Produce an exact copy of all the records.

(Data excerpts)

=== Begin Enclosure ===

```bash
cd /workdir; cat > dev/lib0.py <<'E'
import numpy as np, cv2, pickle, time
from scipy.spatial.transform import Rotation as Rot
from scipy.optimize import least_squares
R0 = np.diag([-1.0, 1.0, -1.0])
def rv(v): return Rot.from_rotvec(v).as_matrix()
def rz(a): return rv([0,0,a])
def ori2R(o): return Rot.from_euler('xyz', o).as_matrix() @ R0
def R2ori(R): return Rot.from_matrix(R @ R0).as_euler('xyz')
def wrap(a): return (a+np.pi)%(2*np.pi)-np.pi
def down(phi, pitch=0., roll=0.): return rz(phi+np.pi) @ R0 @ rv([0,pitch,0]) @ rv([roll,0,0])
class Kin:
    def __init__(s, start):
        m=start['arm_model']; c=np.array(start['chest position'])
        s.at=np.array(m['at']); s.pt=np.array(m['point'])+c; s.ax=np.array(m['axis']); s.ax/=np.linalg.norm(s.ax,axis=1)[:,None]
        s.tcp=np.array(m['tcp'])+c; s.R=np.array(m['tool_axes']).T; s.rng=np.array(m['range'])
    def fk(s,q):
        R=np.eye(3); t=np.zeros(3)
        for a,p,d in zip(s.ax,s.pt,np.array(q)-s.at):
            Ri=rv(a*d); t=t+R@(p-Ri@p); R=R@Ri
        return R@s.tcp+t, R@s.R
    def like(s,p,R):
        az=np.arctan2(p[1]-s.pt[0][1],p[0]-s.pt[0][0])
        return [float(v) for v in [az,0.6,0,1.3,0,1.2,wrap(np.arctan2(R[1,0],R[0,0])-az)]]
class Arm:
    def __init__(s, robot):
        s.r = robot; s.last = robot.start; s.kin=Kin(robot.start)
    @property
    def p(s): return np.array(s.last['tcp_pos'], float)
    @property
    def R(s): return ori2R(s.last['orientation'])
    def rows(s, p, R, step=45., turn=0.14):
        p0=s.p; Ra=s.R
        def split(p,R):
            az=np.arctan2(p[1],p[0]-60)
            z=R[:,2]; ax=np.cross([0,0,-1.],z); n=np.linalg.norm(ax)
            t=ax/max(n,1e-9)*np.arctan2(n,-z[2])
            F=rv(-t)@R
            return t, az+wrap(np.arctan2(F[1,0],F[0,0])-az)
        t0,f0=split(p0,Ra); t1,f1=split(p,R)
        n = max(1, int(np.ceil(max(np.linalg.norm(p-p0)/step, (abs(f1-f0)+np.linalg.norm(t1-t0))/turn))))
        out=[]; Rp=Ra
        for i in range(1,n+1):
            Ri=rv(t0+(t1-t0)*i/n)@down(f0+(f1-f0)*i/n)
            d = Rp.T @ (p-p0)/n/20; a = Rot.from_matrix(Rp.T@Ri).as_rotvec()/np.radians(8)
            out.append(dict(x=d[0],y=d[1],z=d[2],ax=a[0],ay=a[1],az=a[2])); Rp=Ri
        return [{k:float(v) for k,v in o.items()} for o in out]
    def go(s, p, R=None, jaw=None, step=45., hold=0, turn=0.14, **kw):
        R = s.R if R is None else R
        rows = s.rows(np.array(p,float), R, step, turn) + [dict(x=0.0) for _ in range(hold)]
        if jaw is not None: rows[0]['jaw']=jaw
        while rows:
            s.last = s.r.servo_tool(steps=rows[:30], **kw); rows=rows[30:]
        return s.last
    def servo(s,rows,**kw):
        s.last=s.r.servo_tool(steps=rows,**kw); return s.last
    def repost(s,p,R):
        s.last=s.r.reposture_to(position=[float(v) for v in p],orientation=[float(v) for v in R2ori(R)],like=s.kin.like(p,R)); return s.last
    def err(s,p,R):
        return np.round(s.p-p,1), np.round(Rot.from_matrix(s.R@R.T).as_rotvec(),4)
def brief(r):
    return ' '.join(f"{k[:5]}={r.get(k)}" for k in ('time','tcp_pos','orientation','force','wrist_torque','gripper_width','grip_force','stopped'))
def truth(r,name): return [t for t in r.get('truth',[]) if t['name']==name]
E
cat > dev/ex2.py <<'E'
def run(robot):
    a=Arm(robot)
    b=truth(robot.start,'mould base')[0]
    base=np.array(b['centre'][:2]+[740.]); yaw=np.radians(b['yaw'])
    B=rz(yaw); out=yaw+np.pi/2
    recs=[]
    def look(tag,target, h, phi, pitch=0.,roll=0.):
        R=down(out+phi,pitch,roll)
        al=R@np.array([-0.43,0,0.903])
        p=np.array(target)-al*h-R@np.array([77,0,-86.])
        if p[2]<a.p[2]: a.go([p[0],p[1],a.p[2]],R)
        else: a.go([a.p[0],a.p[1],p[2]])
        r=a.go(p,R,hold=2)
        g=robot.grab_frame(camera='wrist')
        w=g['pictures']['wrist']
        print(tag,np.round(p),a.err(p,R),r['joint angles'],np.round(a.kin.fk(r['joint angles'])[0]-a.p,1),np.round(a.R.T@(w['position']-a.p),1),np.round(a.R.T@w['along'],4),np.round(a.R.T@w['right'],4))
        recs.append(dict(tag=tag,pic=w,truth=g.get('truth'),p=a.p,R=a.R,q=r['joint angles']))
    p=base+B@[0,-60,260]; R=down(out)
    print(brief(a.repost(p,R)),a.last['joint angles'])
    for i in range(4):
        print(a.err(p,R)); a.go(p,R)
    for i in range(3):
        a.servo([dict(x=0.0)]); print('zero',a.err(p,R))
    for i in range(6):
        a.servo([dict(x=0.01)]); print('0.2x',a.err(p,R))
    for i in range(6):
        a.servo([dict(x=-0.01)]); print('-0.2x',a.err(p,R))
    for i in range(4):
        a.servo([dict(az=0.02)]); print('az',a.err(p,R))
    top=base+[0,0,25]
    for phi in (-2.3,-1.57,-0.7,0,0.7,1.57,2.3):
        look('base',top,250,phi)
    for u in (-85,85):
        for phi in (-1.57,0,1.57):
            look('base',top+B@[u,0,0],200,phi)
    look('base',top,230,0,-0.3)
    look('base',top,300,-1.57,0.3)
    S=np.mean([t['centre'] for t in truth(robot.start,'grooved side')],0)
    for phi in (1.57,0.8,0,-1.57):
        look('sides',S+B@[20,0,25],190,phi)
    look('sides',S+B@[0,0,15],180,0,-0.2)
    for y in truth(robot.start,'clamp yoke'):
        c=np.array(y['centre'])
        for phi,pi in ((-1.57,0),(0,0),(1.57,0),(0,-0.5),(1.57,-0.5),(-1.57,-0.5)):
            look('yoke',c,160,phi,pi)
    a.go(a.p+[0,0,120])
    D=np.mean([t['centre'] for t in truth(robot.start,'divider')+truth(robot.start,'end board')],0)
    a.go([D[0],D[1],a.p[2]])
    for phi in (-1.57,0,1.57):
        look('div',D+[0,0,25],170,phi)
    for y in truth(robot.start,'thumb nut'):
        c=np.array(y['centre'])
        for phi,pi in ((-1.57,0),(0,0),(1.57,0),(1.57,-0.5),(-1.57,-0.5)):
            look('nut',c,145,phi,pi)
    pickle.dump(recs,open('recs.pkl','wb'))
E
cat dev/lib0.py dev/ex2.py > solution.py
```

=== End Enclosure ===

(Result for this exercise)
```bash
cd /workdir; cat > dev/lib0.py <<'E'
import numpy as np, cv2, pickle, time
from scipy.spatial.transform import Rotation as Rot
from scipy.optimize import least_squares
R0 = np.diag([-1.0, 1.0, -1.0])
def rv(v): return Rot.from_rotvec(v).as_matrix()
def rz(a): return rv([0,0,a])
def ori2R(o): return Rot.from_euler('xyz', o).as_matrix() @ R0
def R2ori(R): return Rot.from_matrix(R @ R0).as_euler('xyz')
def wrap(a): return (a+np.pi)%(2*np.pi)-np.pi
def down(phi, pitch=0., roll=0.): return rz(phi+np.pi) @ R0 @ rv([0,pitch,0]) @ rv([roll,0,0])
class Kin:
    def __init__(s, start):
        m=start['arm_model']; c=np.array(start['chest position'])
        s.at=np.array(m['at']); s.pt=np.array(m['point'])+c; s.ax=np.array(m['axis']); s.ax/=np.linalg.norm(s.ax,axis=1)[:,None]
        s.tcp=np.array(m['tcp'])+c; s.R=np.array(m['tool_axes']).T; s.rng=np.array(m['range'])
    def fk(s,q):
        R=np.eye(3); t=np.zeros(3)
        for a,p,d in zip(s.ax,s.pt,np.array(q)-s.at):
            Ri=rv(a*d); t=t+R@(p-Ri@p); R=R@Ri
        return R@s.tcp+t, R@s.R
    def like(s,p,R):
        az=np.arctan2(p[1]-s.pt[0][1],p[0]-s.pt[0][0])
        return [float(v) for v in [az,0.6,0,1.3,0,1.2,wrap(np.arctan2(R[1,0],R[0,0])-az)]]
class Arm:
    def __init__(s, robot):
        s.r = robot; s.last = robot.start; s.kin=Kin(robot.start)
    @property
    def p(s): return np.array(s.last['tcp_pos'], float)
    @property
    def R(s): return ori2R(s.last['orientation'])
    def rows(s, p, R, step=45., turn=0.14):
        p0=s.p; Ra=s.R
        def split(p,R):
            az=np.arctan2(p[1],p[0]-60)
            z=R[:,2]; ax=np.cross([0,0,-1.],z); n=np.linalg.norm(ax)
            t=ax/max(n,1e-9)*np.arctan2(n,-z[2])
            F=rv(-t)@R
            return t, az+wrap(np.arctan2(F[1,0],F[0,0])-az)
        t0,f0=split(p0,Ra); t1,f1=split(p,R)
        n = max(1, int(np.ceil(max(np.linalg.norm(p-p0)/step, (abs(f1-f0)+np.linalg.norm(t1-t0))/turn))))
        out=[]; Rp=Ra
        for i in range(1,n+1):
            Ri=rv(t0+(t1-t0)*i/n)@down(f0+(f1-f0)*i/n)
            d = Rp.T @ (p-p0)/n/20; a = Rot.from_matrix(Rp.T@Ri).as_rotvec()/np.radians(8)
            out.append(dict(x=d[0],y=d[1],z=d[2],ax=a[0],ay=a[1],az=a[2])); Rp=Ri
        return [{k:float(v) for k,v in o.items()} for o in out]
    def go(s, p, R=None, jaw=None, step=45., hold=0, turn=0.14, **kw):
        R = s.R if R is None else R
        rows = s.rows(np.array(p,float), R, step, turn) + [dict(x=0.0) for _ in range(hold)]
        if jaw is not None: rows[0]['jaw']=jaw
        while rows:
            s.last = s.r.servo_tool(steps=rows[:30], **kw); rows=rows[30:]
        return s.last
    def servo(s,rows,**kw):
        s.last=s.r.servo_tool(steps=rows,**kw); return s.last
    def repost(s,p,R):
        s.last=s.r.reposture_to(position=[float(v) for v in p],orientation=[float(v) for v in R2ori(R)],like=s.kin.like(p,R)); return s.last
    def err(s,p,R):
        return np.round(s.p-p,1), np.round(Rot.from_matrix(s.R@R.T).as_rotvec(),4)
def brief(r):
    return ' '.join(f"{k[:5]}={r.get(k)}" for k in ('time','tcp_pos','orientation','force','wrist_torque','gripper_width','grip_force','stopped'))
def truth(r,name): return [t for t in r.get('truth',[]) if t['name']==name]
E
cat > dev/ex2.py <<'E'
def run(robot):
    a=Arm(robot)
    b=truth(robot.start,'mould base')[0]
    base=np.array(b['centre'][:2]+[740.]); yaw=np.radians(b['yaw'])
    B=rz(yaw); out=yaw+np.pi/2
    recs=[]
    def look(tag,target, h, phi, pitch=0.,roll=0.):
        R=down(out+phi,pitch,roll)
        al=R@np.array([-0.43,0,0.903])
        p=np.array(target)-al*h-R@np.array([77,0,-86.])
        if p[2]<a.p[2]: a.go([p[0],p[1],a.p[2]],R)
        else: a.go([a.p[0],a.p[1],p[2]])
        r=a.go(p,R,hold=2)
        g=robot.grab_frame(camera='wrist')
        w=g['pictures']['wrist']
        print(tag,np.round(p),a.err(p,R),r['joint angles'],np.round(a.kin.fk(r['joint angles'])[0]-a.p,1),np.round(a.R.T@(w['position']-a.p),1),np.round(a.R.T@w['along'],4),np.round(a.R.T@w['right'],4))
        recs.append(dict(tag=tag,pic=w,truth=g.get('truth'),p=a.p,R=a.R,q=r['joint angles']))
    p=base+B@[0,-60,260]; R=down(out)
    print(brief(a.repost(p,R)),a.last['joint angles'])
    for i in range(4):
        print(a.err(p,R)); a.go(p,R)
    for i in range(3):
        a.servo([dict(x=0.0)]); print('zero',a.err(p,R))
    for i in range(6):
        a.servo([dict(x=0.01)]); print('0.2x',a.err(p,R))
    for i in range(6):
        a.servo([dict(x=-0.01)]); print('-0.2x',a.err(p,R))
    for i in range(4):
        a.servo([dict(az=0.02)]); print('az',a.err(p,R))
    top=base+[0,0,25]
    for phi in (-2.3,-1.57,-0.7,0,0.7,1.57,2.3):
        look('base',top,250,phi)
    for u in (-85,85):
        for phi in (-1.57,0,1.57):
            look('base',top+B@[u,0,0],200,phi)
    look('base',top,230,0,-0.3)
    look('base',top,300,-1.57,0.3)
    S=np.mean([t['centre'] for t in truth(robot.start,'grooved side')],0)
    for phi in (1.57,0.8,0,-1.57):
        look('sides',S+B@[20,0,25],190,phi)
    look('sides',S+B@[0,0,15],180,0,-0.2)
    for y in truth(robot.start,'clamp yoke'):
        c=np.array(y['centre'])
        for phi,pi in ((-1.57,0),(0,0),(1.57,0),(0,-0.5),(1.57,-0.5),(-1.57,-0.5)):
            look('yoke',c,160,phi,pi)
    a.go(a.p+[0,0,120])
    D=np.mean([t['centre'] for t in truth(robot.start,'divider')+truth(robot.start,'end board')],0)
    a.go([D[0],D[1],a.p[2]])
    for phi in (-1.57,0,1.57):
        look('div',D+[0,0,25],170,phi)
    for y in truth(robot.start,'thumb nut'):
        c=np.array(y['centre'])
        for phi,pi in ((-1.57,0),(0,0),(1.57,0),(1.57,-0.5),(-1.57,-0.5)):
            look('nut',c,145,phi,pi)
    pickle.dump(recs,open('recs.pkl','wb'))
E
cat dev/lib0.py dev/ex2.py > solution.py
```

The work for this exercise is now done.